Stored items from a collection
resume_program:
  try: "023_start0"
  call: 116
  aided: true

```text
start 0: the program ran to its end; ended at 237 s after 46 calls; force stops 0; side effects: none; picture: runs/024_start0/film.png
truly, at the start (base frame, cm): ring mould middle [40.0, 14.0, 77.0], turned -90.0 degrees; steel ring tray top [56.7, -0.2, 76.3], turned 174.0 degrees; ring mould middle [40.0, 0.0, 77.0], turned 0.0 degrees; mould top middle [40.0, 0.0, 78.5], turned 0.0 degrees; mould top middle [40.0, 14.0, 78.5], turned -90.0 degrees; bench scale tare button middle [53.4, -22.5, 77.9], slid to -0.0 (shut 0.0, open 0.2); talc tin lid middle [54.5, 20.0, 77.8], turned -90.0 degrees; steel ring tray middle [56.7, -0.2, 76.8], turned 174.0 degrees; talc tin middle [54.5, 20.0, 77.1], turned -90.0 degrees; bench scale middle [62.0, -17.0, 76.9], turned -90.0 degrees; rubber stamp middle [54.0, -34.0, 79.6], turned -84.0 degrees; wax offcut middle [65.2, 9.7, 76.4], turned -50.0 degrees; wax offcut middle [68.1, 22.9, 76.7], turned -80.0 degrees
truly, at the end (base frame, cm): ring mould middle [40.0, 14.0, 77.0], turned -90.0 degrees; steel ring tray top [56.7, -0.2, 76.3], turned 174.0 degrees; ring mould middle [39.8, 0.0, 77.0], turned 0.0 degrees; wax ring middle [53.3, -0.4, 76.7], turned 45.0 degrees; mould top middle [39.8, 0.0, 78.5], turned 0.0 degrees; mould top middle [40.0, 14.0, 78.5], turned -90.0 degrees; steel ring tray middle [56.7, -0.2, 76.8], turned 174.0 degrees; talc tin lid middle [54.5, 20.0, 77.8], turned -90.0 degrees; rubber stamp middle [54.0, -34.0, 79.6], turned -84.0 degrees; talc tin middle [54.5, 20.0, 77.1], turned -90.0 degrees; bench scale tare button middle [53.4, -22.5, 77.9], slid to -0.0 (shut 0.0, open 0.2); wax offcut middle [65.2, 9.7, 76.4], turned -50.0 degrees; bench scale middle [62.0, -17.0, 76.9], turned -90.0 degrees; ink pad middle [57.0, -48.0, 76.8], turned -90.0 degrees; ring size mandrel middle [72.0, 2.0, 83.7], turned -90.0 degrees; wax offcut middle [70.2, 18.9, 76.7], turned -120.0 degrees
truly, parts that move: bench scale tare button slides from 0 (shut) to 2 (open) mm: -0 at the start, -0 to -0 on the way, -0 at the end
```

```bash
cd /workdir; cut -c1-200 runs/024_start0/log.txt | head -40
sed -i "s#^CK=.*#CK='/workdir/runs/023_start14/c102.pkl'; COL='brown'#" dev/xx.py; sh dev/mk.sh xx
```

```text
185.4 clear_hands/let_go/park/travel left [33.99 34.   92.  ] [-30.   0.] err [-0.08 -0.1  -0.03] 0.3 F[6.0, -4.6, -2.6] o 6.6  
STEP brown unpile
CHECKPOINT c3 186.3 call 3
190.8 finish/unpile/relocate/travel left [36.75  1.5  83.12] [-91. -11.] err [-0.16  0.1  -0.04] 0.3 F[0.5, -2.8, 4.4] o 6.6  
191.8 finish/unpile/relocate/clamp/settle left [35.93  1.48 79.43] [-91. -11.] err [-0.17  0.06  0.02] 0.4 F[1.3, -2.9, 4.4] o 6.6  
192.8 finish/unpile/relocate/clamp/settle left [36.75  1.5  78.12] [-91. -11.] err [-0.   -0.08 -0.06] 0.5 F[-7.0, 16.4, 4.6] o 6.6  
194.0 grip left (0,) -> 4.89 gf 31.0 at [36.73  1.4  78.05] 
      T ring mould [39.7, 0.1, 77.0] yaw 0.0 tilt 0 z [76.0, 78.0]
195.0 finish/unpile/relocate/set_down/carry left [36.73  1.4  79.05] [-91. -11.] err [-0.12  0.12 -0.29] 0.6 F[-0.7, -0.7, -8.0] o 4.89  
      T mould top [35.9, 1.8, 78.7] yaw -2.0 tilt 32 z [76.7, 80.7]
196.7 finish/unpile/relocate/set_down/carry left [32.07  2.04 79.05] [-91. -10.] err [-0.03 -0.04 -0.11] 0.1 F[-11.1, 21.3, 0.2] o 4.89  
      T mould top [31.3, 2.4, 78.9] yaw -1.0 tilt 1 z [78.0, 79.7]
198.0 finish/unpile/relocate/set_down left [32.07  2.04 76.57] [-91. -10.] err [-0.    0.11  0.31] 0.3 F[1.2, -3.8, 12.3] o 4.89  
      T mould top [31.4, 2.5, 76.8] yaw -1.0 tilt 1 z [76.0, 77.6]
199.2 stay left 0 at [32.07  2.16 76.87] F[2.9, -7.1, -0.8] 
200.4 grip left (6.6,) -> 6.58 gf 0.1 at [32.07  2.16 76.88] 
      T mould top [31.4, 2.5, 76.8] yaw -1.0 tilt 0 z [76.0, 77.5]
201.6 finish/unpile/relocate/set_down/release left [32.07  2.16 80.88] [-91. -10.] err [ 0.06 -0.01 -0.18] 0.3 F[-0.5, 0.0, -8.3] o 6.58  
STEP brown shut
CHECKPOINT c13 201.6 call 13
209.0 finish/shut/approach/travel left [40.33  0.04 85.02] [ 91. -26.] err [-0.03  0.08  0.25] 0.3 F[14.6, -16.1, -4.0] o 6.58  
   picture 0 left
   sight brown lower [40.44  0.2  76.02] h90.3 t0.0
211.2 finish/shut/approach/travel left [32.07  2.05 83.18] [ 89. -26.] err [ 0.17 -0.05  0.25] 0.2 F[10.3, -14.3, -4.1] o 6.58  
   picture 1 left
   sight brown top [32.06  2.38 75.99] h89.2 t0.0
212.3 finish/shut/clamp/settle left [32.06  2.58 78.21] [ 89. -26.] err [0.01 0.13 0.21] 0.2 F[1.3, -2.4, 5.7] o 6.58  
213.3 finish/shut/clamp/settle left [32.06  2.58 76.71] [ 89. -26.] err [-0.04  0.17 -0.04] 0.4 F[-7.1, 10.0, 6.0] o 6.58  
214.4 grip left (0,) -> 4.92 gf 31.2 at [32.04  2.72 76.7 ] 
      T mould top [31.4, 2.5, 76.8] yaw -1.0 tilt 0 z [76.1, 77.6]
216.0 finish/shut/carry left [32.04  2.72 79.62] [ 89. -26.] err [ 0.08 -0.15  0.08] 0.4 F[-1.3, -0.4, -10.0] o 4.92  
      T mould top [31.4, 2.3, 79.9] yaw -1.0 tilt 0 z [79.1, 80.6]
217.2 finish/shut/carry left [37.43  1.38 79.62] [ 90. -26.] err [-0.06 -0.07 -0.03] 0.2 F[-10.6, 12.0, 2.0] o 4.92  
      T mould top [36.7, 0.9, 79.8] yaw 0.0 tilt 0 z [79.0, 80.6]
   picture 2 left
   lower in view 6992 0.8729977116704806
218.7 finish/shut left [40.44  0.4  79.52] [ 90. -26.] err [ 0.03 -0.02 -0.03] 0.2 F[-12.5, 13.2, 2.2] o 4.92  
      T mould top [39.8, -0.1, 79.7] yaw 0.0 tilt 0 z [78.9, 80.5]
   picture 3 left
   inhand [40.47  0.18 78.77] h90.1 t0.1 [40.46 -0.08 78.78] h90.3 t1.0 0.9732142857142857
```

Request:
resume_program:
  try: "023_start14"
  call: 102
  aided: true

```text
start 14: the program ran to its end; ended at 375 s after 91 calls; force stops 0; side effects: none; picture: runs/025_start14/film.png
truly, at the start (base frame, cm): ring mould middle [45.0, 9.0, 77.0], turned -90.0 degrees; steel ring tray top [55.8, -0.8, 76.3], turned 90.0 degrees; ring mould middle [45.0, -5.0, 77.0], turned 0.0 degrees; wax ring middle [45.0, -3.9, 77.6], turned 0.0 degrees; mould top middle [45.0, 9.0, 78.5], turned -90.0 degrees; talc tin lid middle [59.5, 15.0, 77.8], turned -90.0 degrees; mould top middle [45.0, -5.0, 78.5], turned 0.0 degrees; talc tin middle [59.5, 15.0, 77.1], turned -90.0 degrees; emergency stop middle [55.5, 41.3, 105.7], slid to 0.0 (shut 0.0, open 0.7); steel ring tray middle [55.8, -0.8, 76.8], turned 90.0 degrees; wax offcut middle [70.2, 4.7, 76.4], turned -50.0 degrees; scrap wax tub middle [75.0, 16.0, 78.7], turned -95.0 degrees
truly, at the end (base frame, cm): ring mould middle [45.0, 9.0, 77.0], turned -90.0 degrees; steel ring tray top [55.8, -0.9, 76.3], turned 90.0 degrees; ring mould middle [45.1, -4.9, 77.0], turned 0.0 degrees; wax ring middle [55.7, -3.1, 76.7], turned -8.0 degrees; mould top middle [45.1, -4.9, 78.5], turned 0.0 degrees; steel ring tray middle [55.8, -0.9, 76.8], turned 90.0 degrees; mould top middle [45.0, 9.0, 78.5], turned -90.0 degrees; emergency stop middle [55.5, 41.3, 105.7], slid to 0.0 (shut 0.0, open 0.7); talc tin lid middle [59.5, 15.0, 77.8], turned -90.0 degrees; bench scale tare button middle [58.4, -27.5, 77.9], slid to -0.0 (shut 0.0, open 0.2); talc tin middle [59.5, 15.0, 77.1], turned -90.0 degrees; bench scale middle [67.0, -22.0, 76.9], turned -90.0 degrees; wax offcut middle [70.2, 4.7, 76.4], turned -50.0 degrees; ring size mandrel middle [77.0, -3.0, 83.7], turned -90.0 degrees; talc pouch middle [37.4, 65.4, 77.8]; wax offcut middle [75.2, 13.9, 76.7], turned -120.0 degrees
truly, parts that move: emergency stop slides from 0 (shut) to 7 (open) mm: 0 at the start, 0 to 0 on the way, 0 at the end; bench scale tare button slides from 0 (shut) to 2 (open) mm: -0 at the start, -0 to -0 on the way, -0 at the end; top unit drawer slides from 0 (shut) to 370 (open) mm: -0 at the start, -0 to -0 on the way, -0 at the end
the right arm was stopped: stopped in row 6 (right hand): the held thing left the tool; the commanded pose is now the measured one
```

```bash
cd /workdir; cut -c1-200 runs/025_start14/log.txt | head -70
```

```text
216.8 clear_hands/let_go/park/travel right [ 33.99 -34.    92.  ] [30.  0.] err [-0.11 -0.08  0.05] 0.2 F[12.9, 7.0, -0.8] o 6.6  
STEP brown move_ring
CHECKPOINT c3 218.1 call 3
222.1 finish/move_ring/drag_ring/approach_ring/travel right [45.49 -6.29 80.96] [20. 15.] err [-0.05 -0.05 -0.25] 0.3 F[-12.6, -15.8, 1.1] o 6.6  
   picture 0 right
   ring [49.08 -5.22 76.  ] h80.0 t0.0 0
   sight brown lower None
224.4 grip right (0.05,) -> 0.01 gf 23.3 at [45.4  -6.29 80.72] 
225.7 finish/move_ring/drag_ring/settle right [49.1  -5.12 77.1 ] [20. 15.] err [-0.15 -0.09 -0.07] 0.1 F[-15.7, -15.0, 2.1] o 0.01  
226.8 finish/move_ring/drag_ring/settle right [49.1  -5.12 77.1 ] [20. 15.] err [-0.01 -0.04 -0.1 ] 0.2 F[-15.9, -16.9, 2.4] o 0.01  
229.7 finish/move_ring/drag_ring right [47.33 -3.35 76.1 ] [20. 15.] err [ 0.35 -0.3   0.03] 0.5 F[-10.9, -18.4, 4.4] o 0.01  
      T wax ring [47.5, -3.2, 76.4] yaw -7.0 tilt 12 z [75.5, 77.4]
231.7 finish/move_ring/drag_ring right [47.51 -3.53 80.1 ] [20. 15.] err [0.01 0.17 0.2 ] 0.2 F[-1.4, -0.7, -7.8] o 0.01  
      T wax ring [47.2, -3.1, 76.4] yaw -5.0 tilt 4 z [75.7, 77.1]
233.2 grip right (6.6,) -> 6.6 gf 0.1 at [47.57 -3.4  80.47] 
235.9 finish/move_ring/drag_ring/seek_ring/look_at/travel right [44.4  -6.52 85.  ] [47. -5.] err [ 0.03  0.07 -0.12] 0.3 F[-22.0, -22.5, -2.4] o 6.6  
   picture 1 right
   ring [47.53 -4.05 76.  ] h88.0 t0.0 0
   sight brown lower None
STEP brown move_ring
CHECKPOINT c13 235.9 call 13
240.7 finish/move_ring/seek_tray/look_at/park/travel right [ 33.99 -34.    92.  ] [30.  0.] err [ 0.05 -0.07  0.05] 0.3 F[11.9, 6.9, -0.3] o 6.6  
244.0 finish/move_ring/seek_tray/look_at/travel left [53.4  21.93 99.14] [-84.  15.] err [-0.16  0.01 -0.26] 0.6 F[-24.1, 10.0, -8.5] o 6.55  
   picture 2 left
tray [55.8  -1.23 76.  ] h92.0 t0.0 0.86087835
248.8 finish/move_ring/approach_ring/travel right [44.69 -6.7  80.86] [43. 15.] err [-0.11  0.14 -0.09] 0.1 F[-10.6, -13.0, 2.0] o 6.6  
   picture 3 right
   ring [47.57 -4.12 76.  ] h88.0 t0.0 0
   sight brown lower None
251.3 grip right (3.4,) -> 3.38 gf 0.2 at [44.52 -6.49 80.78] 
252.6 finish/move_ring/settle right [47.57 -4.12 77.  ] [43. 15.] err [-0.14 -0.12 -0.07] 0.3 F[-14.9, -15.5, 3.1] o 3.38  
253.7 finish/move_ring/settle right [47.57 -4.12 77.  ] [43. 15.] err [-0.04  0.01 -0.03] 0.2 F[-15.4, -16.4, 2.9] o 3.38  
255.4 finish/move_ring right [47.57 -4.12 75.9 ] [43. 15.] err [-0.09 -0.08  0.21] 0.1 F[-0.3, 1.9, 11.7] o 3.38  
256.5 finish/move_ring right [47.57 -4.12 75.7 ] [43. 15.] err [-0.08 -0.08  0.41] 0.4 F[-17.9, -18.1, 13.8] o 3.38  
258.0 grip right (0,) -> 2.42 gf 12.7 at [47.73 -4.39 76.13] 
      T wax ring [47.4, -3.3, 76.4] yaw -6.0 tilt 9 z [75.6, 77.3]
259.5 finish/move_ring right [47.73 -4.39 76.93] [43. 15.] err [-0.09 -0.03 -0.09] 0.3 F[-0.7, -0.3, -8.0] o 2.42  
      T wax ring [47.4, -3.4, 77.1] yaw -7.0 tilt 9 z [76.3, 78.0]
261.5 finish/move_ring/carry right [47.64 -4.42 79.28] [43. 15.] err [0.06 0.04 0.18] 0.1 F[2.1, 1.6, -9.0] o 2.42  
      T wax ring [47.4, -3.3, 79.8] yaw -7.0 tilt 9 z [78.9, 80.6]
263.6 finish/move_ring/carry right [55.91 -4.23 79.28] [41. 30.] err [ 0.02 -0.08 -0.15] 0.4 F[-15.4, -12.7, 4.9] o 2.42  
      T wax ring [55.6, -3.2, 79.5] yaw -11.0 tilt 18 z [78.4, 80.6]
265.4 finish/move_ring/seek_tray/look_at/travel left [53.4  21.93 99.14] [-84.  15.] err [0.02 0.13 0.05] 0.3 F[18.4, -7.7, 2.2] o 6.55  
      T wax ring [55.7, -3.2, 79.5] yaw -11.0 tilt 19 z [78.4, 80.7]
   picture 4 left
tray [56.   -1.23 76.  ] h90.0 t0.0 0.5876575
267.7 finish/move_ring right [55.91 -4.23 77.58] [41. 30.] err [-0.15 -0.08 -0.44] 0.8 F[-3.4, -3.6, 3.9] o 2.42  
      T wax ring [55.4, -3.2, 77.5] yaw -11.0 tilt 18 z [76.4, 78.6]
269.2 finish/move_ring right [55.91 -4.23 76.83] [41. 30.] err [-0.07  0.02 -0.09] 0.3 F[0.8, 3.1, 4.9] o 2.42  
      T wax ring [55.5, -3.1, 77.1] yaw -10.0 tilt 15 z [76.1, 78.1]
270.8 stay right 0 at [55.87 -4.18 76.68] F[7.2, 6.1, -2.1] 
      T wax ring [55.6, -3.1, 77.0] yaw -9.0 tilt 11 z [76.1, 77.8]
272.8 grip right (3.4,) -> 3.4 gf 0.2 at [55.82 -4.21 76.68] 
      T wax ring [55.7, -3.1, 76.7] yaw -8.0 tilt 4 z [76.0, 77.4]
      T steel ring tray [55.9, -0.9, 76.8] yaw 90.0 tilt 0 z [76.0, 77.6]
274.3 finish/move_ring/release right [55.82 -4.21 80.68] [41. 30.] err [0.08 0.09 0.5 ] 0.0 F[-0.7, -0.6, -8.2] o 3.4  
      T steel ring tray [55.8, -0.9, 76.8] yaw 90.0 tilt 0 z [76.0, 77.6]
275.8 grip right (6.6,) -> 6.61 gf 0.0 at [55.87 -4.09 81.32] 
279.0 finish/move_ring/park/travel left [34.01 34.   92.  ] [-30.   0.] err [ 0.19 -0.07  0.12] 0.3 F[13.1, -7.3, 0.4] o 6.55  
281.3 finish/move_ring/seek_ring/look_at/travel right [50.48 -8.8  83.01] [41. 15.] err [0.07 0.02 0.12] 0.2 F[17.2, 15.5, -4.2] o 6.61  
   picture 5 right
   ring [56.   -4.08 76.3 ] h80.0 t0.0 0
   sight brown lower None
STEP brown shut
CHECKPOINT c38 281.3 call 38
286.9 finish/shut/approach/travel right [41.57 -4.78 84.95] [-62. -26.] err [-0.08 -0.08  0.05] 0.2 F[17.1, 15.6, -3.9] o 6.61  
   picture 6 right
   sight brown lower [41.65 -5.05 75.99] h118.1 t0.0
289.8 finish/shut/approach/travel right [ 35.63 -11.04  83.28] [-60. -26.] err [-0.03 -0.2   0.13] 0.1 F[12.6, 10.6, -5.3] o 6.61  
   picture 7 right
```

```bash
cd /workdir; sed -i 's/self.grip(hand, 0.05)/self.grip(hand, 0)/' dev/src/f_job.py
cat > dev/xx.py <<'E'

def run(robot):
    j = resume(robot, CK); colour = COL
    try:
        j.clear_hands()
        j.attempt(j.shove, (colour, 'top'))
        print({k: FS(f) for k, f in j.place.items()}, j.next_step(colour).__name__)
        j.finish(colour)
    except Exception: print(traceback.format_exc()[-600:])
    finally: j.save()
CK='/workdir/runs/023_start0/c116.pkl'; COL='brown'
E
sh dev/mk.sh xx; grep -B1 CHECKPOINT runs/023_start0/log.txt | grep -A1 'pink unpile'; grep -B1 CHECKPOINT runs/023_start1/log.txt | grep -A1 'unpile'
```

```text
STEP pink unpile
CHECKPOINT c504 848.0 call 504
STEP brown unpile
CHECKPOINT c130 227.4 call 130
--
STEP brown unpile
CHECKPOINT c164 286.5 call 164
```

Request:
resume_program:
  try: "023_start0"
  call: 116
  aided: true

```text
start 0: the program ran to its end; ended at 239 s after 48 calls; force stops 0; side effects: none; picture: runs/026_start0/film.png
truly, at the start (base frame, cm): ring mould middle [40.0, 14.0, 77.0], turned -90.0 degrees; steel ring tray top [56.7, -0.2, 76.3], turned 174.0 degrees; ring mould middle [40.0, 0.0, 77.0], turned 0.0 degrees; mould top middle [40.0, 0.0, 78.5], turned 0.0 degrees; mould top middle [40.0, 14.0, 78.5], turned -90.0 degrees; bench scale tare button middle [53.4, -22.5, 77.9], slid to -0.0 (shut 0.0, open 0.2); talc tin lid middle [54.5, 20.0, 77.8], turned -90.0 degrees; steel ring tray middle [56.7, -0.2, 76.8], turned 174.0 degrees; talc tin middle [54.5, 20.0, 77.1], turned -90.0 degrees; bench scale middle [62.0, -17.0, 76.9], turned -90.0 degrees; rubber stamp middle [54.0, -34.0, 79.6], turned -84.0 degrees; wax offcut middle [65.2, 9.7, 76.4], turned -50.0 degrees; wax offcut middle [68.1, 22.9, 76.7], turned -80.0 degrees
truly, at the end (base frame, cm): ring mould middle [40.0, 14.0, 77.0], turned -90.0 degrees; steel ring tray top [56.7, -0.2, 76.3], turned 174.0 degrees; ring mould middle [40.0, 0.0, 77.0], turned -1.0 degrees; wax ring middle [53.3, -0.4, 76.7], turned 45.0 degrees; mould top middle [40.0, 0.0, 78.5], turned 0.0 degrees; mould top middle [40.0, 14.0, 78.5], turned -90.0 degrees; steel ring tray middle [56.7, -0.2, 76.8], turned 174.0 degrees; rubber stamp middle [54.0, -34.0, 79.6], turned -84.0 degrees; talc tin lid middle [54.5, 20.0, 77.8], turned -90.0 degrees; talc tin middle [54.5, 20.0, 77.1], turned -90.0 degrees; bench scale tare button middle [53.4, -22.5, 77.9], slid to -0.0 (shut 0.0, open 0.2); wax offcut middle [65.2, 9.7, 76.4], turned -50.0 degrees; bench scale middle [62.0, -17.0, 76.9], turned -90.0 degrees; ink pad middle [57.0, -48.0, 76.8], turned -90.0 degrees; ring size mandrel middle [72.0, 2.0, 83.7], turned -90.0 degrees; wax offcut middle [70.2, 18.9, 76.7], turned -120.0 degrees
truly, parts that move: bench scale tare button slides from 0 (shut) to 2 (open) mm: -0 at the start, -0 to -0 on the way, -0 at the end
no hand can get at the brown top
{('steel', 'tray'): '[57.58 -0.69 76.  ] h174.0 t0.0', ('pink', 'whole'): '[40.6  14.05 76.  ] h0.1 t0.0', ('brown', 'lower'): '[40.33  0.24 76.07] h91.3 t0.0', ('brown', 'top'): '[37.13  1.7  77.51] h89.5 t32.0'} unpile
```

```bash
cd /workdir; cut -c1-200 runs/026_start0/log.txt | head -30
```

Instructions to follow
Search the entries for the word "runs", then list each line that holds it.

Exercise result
start 0: the program ran to its end; ended at 237 s after 46 calls; force stops 0; side effects: none; picture: runs/024_start0/film.png
cd /workdir; cut -c1-200 runs/024_start0/log.txt | head -40
sed -i "s#^CK=.*#CK='/workdir/runs/023_start14/c102.pkl'; COL='brown'#" dev/xx.py; sh dev/mk.sh xx
start 14: the program ran to its end; ended at 375 s after 91 calls; force stops 0; side effects: none; picture: runs/025_start14/film.png
cd /workdir; cut -c1-200 runs/025_start14/log.txt | head -70
CK='/workdir/runs/023_start0/c116.pkl'; COL='brown'
sh dev/mk.sh xx; grep -B1 CHECKPOINT runs/023_start0/log.txt | grep -A1 'pink unpile'; grep -B1 CHECKPOINT runs/023_start1/log.txt | grep -A1 'unpile'
start 0: the program ran to its end; ended at 239 s after 48 calls; force stops 0; side effects: none; picture: runs/026_start0/film.png
cd /workdir; cut -c1-200 runs/026_start0/log.txt | head -30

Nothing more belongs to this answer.